Eagles bringing back receiver Marcus Green

The Eagles are bringing back wide receiver Marcus Green, who spent last season on their practice squad, a league source confirmed to NBC Sports Philadelphia. 

Green, 23, was among four Eagles released a week and a half ago. And now he’s coming back. NFL Network first reported the news.   

Green (5-8, 191) was a Falcons 6th-round pick out of Louisiana-Monroe last year. After he was waived at final cuts, Green joined the Eagles in early September and spent the entire 2019 season on the Birds’ practice squad. 

In four years at Louisiana-Monroe, Green caught 202 passes for 2,698 yards and 23 touchdowns. He also had 51 rushing attempts for 492 yards (9.6) and 1 touchdown. He also returned kicks and punts in college. He’s less of a pure receiver and more of a playmaker. 

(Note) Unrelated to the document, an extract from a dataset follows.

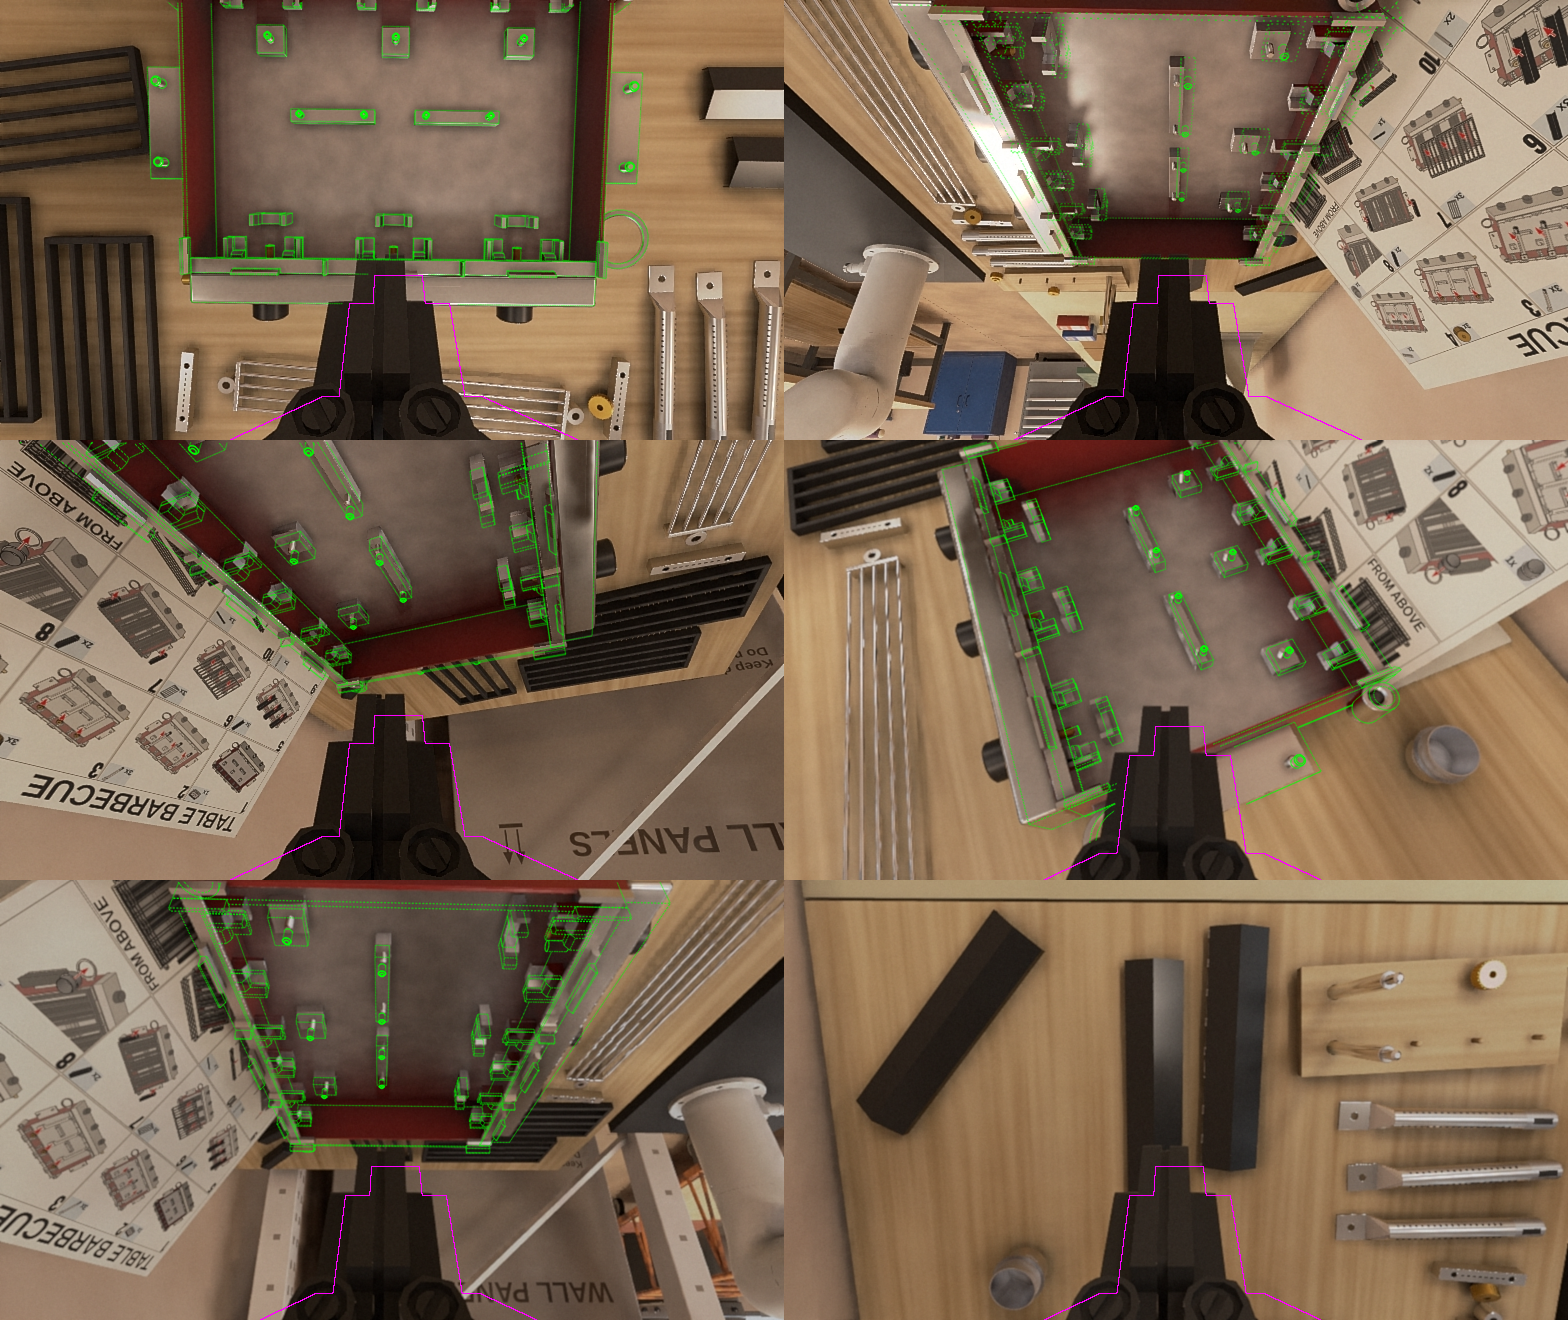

With Green back, the Eagles have a full roster at 80, although that includes Brandon Brooks and Alshon Jeffery who are both on Active/PUP and are not healthy enough to practice. That 80 does not include Matt Leo who has an International exemption. 

Still, the Eagles are at the 80-man limit to keep them from going split-squad at practices. The Eagles are still in the Acclimatization Period of their collectively bargained training camp. They won’t hold non-padded practices until Aug. 12 and the first padded practice won’t be until Aug. 17.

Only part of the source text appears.